Downtown nonprofit cityLAB said Friday that it is preparing to start an online fundraising campaign to attain about $100,000 so it can build a 350-square-foot home on North Atlantic Avenue. It will be part of a larger crowdfunding effort the nonprofit is starting called Small Change.

The tiny house project has an overall price tag of $190,905, about a third of which is needed to prepare the vacant lot for construction. That includes a $49,000 grant from the city's Urban Redevelopment Authority, a $27,500 grant from nonprofit Bloomfield-Garfield Corp., an $11,000 grant from nonprofit Neighborhood Allies and a $3,905 donation of kitchen and bathroom materials from furniture chain IKEA.

URA on Thursday approved awarding its grant.

CityLAB predicts it will sell the home for $99,500.

“Typically, a bank would finance the majority of a construction loan,” cityLAB wrote on its website.

“But since the Garfield tiny house is the first tiny house to be built in Pittsburgh, there are no comparables, and since there are no comparables, there is no established market. This is a problem for most banks,” cityLAB said.

Through the crowdfunding effort, investors in the tiny house project stand to “get their money back and hopefully a small return,” said cityLAB President and CEO Eve Picker.

Tiny houses — newly constructed homes of up to 900 square feet — have gained a lot of attention in recent years. Books, documentaries and television shows focus on what serves as a countertrend to Americans' appetite for bigger homes. The average size of a home built last year was 2,657 square feet, up from 1,660 square feet in 1973, census data show.

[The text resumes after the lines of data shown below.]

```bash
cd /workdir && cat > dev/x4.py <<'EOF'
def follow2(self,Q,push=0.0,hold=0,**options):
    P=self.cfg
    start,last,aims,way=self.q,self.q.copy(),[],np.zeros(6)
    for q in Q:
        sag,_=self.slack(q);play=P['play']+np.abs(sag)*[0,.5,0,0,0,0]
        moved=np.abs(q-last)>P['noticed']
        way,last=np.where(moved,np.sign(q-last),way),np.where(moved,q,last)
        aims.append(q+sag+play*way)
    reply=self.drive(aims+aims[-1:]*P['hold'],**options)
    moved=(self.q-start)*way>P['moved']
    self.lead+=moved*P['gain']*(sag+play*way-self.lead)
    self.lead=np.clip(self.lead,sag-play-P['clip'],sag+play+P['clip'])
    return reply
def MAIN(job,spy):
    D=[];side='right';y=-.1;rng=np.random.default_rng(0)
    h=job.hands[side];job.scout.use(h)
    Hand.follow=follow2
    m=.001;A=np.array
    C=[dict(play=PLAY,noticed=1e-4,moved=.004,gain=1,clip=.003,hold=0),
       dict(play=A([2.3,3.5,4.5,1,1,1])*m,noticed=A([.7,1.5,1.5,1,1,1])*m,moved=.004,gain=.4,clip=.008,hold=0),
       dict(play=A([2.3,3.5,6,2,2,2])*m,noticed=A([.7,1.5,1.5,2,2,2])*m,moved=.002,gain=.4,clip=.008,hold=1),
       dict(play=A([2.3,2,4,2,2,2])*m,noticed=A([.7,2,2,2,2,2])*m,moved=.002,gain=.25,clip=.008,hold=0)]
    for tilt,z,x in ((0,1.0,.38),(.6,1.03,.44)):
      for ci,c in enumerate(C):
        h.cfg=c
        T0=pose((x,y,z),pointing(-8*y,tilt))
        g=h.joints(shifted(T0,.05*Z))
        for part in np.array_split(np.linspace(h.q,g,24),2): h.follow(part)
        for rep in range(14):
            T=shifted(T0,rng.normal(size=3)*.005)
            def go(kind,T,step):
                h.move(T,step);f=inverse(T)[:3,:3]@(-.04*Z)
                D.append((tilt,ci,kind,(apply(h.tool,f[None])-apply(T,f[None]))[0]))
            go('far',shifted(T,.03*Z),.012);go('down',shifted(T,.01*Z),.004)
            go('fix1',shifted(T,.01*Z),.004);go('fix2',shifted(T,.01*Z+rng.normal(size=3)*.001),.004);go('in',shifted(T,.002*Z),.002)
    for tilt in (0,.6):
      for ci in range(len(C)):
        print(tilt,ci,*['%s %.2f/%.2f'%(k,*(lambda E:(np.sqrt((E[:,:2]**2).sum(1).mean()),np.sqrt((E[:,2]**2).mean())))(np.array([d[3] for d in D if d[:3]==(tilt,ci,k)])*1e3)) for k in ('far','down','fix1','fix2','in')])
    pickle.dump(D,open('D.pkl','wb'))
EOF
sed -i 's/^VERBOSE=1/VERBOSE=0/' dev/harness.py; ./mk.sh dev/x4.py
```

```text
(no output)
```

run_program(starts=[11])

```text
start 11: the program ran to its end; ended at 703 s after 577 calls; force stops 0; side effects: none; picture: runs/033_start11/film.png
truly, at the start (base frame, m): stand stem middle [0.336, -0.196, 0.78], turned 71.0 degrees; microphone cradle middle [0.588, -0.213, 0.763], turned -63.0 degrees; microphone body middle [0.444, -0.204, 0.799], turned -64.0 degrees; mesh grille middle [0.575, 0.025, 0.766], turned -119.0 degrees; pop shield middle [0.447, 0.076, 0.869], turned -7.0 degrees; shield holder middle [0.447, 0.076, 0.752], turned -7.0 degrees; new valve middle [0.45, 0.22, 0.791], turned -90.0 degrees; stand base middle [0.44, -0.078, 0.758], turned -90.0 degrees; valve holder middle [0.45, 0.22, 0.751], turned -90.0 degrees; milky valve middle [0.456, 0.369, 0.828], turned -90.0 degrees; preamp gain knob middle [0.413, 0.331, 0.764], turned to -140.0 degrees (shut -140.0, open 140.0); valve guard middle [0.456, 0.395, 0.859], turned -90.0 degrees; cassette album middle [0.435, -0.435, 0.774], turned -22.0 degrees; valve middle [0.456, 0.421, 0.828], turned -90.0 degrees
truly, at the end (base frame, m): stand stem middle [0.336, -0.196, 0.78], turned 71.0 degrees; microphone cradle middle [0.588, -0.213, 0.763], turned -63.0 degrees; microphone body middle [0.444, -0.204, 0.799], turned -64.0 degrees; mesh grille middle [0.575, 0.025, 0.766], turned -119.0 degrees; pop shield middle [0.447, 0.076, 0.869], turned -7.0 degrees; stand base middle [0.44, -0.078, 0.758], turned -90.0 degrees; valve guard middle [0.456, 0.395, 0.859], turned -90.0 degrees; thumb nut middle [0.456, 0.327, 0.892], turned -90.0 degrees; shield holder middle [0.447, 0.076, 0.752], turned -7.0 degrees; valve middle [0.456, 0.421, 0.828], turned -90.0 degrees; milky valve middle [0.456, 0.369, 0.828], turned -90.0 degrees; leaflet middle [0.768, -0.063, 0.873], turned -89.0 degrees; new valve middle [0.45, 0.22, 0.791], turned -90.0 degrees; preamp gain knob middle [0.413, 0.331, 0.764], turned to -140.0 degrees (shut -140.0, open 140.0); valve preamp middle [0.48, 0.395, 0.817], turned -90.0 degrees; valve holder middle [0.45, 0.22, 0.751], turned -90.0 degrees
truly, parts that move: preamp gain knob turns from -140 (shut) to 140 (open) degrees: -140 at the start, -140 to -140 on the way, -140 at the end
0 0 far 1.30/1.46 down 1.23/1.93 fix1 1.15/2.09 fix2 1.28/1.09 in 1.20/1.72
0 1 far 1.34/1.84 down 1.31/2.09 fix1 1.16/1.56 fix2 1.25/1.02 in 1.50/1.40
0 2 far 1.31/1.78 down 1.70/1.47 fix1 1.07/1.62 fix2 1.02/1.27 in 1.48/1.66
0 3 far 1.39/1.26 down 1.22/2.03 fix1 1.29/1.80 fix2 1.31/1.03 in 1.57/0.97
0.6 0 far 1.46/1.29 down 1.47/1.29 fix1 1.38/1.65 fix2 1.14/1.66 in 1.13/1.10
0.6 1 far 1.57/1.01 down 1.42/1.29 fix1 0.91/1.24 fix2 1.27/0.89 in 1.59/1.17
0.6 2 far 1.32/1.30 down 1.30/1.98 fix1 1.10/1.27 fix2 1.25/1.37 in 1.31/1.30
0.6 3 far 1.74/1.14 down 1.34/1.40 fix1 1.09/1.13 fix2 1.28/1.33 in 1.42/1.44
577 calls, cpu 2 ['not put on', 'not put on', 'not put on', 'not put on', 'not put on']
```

Picker said it will cost about $65,000 to prepare the vacant lot for a home, including running utilities to the site. She would like to build six more tiny homes in Garfield in a second phase of work, and thinks that doing so simultaneously could reduce average site preparation costs.

“We'd pay a consultant at least $49,000 to look at these issues (related to tiny-home development), so I think this is a worthwhile investment,” URA Chairman Kevin Acklin said Thursday before the agency's board approved awarding its grant.

Garfield is home to about 3,700 people — down from more than 11,000 in the mid-1900s — and has more than 300 vacant lots. Picker thinks developers might be able to fill in the empty lots more quickly with tiny houses, bring more inexpensive new homes to the market and, should the effort take off in Garfield, make the neighborhood a destination.